Book Review: The Leavers – Lisa Ko

Book Review: The Leavers – Lisa Ko

Release Date:
24th April 2018
Publisher: Dialogue Books
Pages: 368
Find it on: Goodreads. BookDepository. Waterstones.
Source: The publisher kindly sent me a copy of this book to review.


One morning, Deming Guo’s mother, an undocumented Chinese immigrant named Polly, goes to her job at the nail salon and never comes home. No one can find any trace of her.

With his mother gone, eleven-year-old Deming is left with no one to care for him. He is eventually adopted by two white college professors who move him from the Bronx to a small town upstate. They rename him Daniel Wilkinson in their efforts to make him over into their version of an “all-American boy.” But far away from all he’s ever known, Daniel struggles to reconcile his new life with his mother’s disappearance and the memories of the family and community he left behind.

Set in New York and China, The Leavers is a vivid and moving examination of borders and belonging. It’s the story of how one boy comes into his own when everything he’s loved has been taken away–and how a mother learns to live with the mistakes of her past.


This is a beautiful sad story of a young Chinese boy named Deming who’s mother disappears and his world is turned upside down when he is adopted by two wealthy white college professors. They give him a ‘more American name’ in the form of Daniel Wilkinson. The book follows Deming as he attempts to adjust to this new life as well as understand the mother that abandoned him.

book cover (30)This is a really powerful and moving story and one that I think is really important. It’s easy to see why this quiet tale has won so many awards because they are very well deserved. The writing is beautiful and really explores what it means to belong as well as issues around race and identity. I found myself completely absorbed in this book and it is an absolutely stunning debut novel.

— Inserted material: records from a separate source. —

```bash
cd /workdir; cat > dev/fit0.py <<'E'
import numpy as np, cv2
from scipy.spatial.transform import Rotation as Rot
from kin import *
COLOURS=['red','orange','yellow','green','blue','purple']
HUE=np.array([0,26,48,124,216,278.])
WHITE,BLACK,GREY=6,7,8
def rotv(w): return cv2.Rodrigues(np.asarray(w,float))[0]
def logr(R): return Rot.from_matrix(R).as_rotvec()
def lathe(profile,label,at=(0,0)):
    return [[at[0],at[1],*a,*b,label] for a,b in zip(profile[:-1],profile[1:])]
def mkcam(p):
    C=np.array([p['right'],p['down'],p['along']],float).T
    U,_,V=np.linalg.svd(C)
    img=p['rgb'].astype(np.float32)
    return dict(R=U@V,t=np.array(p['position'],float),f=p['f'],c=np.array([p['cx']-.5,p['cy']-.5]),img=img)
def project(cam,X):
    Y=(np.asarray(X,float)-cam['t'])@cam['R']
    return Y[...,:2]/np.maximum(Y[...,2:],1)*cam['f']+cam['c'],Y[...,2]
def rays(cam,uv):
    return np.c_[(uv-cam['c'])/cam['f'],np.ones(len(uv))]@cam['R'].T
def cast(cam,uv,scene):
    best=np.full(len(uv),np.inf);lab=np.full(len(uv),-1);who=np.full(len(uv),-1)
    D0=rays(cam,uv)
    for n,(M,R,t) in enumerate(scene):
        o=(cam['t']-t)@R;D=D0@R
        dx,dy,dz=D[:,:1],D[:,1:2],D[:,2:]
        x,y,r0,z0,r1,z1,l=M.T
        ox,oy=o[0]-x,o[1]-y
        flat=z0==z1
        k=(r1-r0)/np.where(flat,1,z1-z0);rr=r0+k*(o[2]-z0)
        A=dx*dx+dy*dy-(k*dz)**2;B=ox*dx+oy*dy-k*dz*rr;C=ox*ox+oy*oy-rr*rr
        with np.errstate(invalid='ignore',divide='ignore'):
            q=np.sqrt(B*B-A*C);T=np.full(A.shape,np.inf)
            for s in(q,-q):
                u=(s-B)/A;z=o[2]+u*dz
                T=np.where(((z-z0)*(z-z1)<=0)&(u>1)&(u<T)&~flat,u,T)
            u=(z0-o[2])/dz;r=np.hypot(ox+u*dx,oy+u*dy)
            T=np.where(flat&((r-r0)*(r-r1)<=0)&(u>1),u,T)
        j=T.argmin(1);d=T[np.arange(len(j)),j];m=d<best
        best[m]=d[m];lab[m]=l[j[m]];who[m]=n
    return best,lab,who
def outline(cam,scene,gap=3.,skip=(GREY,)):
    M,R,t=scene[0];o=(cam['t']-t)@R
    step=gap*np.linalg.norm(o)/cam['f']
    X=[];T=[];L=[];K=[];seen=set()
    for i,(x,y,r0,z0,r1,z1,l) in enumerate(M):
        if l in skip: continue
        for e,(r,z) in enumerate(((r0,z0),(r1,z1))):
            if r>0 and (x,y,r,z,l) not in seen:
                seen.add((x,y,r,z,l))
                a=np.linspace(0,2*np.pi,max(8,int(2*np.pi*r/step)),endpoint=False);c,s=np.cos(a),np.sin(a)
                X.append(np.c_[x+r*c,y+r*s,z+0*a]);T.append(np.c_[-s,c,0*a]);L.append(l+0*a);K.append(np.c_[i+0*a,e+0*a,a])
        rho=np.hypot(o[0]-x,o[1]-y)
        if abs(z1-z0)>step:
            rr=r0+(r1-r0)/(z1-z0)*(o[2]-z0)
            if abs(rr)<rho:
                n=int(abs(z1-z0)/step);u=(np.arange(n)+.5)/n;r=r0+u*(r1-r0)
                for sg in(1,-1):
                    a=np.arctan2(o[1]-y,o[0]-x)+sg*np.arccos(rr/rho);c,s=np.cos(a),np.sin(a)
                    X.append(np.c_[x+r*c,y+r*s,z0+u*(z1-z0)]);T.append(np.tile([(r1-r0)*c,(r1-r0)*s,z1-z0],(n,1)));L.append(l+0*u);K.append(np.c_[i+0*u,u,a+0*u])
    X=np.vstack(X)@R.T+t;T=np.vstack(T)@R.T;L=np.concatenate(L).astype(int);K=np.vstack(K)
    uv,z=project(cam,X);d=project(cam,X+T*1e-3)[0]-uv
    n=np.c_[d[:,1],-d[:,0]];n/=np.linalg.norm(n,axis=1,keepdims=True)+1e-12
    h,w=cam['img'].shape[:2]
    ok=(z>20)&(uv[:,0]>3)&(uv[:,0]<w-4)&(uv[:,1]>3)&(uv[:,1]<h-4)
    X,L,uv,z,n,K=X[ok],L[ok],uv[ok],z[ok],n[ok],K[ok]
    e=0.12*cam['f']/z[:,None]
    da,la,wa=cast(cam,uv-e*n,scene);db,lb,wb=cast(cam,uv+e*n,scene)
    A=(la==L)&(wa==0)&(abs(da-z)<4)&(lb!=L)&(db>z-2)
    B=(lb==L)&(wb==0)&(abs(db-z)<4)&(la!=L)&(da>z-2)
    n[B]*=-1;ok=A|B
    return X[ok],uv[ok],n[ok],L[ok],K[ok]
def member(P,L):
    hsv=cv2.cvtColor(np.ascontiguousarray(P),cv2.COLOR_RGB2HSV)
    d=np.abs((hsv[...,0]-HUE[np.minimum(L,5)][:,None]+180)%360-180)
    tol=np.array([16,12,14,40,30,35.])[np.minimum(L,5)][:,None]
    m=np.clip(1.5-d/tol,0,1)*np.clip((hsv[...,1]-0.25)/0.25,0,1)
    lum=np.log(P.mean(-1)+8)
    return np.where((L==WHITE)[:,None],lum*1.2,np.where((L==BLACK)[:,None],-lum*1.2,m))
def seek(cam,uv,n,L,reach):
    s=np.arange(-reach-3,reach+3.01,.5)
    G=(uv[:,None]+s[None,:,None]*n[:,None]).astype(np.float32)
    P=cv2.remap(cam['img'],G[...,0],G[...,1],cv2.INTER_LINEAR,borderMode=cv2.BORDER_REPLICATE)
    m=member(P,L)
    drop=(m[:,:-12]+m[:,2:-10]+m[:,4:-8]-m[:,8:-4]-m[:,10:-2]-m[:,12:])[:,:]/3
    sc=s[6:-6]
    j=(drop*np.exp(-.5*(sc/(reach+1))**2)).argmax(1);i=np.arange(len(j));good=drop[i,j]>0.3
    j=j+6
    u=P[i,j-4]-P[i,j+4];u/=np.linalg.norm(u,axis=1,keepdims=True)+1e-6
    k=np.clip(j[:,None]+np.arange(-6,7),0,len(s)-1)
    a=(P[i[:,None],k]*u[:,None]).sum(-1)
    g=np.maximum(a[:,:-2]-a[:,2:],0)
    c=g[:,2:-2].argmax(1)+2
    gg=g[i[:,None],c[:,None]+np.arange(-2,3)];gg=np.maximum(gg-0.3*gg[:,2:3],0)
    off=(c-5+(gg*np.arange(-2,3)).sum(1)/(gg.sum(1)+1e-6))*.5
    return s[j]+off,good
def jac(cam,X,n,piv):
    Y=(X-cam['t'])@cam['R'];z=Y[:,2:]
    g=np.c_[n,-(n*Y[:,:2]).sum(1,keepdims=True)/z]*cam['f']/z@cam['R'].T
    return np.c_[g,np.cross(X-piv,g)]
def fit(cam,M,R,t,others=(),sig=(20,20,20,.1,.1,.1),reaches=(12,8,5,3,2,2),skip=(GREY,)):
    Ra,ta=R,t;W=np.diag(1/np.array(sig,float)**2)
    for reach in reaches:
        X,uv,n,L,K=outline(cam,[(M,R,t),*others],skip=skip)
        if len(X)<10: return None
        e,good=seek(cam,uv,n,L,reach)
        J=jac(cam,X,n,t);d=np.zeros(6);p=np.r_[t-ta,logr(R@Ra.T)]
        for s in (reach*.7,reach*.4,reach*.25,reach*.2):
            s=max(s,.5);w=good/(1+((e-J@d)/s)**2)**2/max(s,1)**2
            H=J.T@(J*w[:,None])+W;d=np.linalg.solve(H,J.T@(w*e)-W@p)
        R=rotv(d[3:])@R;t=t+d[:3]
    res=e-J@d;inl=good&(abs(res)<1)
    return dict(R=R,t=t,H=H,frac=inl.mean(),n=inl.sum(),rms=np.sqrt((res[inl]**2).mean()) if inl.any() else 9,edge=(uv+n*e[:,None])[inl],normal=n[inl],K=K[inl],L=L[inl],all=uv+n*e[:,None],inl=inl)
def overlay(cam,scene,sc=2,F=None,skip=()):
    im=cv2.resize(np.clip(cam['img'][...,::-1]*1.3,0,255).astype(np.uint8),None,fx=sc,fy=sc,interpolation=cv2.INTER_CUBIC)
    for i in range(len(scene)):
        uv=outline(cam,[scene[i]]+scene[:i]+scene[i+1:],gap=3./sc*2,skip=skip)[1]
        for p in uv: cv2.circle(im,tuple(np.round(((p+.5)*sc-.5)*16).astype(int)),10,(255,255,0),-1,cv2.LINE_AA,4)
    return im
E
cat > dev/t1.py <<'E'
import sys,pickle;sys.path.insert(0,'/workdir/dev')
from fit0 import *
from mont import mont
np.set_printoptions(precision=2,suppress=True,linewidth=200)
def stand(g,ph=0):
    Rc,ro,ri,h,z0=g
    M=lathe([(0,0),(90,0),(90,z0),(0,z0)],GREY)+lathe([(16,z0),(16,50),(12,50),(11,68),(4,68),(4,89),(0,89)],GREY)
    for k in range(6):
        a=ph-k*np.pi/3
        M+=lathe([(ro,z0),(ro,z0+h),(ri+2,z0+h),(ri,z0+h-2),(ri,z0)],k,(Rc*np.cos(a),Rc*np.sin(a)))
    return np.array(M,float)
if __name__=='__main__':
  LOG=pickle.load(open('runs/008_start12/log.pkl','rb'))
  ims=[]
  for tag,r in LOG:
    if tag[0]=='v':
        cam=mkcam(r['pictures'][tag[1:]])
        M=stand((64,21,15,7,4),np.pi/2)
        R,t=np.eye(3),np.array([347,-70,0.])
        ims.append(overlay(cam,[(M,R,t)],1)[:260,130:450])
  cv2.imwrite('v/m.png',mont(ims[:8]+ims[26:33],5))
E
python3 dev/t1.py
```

This timely book is very character driven, focusing on the relationships between the characters and how you identify yourself based on your family and those around you. It explores different time periods in Deming’s life – his time with his mother before she left, his adjustment to life as the son of Peter and Kay as well as more recently as a struggling student with a gambling problem. It is at times heartbreaking but I definitely think this is a book everyone should take the time to read. If you’re looking for a strong emotional tale, this is definitely the kind of book you’re looking for.